"Ignorance is Not Bliss": Designing Personalized Moderation to Address Ableist Hate on Social Media
Sharon Heung, Lucy Jiang, Shiri Azenkot, Aditya Vashistha
TL;DR
This work addresses the persistence of ableist hate on social media and the inadequacy of platform-wide moderation to protect disabled users. Through 23 interviews and eight focus groups employing design probes, it explores how personalized moderation can filter and present ableist content, with a preference for filtering by ableist types and using content warnings over full removal. Key findings reveal distrust in AI accuracy, contextual challenges of identifying ableism, and the importance of agency, reversibility, and transparency in design.
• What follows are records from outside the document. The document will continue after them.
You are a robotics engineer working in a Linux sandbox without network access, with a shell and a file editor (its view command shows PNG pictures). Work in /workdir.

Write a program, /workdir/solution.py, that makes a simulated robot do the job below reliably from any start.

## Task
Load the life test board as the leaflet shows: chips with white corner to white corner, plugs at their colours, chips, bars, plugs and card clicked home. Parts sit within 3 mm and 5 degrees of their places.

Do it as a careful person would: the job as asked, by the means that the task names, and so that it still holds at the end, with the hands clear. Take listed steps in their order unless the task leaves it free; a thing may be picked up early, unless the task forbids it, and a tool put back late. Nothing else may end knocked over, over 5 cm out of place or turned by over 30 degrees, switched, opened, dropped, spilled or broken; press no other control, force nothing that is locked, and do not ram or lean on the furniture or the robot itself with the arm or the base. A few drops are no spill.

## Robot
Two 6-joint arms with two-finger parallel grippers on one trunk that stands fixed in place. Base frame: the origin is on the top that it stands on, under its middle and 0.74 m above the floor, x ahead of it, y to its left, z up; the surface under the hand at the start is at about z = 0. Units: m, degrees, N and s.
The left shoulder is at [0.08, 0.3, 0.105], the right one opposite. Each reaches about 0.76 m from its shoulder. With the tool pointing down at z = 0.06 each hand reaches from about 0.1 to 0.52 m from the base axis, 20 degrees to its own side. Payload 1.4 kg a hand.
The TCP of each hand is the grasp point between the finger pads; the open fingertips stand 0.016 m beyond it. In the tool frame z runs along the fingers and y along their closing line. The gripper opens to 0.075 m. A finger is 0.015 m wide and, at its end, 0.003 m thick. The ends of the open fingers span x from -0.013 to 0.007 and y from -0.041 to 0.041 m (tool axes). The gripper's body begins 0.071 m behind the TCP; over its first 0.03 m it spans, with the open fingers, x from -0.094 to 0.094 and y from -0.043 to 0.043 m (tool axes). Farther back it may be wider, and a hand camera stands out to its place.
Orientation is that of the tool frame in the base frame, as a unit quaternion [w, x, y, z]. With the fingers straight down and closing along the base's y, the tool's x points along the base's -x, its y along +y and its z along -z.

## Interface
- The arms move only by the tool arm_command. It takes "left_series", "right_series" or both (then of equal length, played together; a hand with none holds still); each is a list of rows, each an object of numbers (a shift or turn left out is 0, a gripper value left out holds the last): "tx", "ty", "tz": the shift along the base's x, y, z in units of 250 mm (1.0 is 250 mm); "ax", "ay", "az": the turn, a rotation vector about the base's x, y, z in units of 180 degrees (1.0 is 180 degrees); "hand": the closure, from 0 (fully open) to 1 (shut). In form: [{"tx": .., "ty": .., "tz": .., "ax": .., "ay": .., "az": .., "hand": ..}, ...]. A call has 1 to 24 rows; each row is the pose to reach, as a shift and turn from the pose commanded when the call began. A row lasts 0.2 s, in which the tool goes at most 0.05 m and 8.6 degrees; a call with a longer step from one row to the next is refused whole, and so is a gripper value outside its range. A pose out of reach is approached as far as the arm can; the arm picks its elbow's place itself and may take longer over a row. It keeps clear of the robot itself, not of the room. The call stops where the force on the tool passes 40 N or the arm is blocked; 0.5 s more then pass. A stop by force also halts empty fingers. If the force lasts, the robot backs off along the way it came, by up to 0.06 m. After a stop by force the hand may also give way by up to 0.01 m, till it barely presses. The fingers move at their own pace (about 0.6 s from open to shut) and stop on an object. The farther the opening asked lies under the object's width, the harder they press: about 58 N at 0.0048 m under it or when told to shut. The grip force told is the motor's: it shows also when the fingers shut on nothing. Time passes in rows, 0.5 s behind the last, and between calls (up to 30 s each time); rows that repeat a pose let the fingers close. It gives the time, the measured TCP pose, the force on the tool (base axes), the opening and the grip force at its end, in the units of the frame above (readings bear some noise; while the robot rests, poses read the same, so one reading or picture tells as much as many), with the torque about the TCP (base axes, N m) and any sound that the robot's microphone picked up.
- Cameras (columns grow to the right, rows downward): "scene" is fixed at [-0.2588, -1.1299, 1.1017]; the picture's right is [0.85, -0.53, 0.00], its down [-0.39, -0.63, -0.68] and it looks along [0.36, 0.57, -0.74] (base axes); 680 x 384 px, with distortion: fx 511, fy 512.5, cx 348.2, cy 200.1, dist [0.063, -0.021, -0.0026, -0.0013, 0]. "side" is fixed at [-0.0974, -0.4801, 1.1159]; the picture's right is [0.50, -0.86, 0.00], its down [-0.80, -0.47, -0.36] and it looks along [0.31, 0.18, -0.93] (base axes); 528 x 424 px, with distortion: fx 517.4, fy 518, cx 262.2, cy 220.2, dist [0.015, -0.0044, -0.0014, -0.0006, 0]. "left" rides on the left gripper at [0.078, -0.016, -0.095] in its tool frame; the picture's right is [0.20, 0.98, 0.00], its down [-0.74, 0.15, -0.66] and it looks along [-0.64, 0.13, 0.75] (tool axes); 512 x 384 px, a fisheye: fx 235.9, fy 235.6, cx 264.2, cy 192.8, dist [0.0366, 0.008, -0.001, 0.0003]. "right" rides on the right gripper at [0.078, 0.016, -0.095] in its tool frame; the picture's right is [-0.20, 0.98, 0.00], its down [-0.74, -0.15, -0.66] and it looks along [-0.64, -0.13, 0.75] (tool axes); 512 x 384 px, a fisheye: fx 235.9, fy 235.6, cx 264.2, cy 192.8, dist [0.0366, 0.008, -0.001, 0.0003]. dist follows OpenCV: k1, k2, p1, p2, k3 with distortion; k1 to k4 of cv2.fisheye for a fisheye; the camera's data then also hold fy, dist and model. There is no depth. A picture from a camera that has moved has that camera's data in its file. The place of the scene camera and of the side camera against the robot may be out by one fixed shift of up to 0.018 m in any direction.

The study offers concrete design recommendations to enhance safety and usability of personalized moderation for ableism, with implications for broader identity-based harms and platform responsibility.
Abstract
Disabled people on social media often experience ableist hate and microaggressions. Prior work has shown that platform moderation often fails to remove ableist hate leaving disabled users exposed to harmful content. This paper examines how personalized moderation can safeguard users from viewing ableist comments. During interviews and focus groups with 23 disabled social media users, we presented design probes to elicit perceptions on configuring their filters of ableist speech (e.g. intensity of ableism and types of ableism) and customizing the presentation of the ableist speech to mitigate the harm (e.g. AI rephrasing the comment and content warnings). We found that participants preferred configuring their filters through types of ableist speech and favored content warnings. We surface participants distrust in AI-based moderation, skepticism in AI's accuracy, and varied tolerances in viewing ableist hate. Finally we share design recommendations to support users' agency, mitigate harm from hate, and promote safety.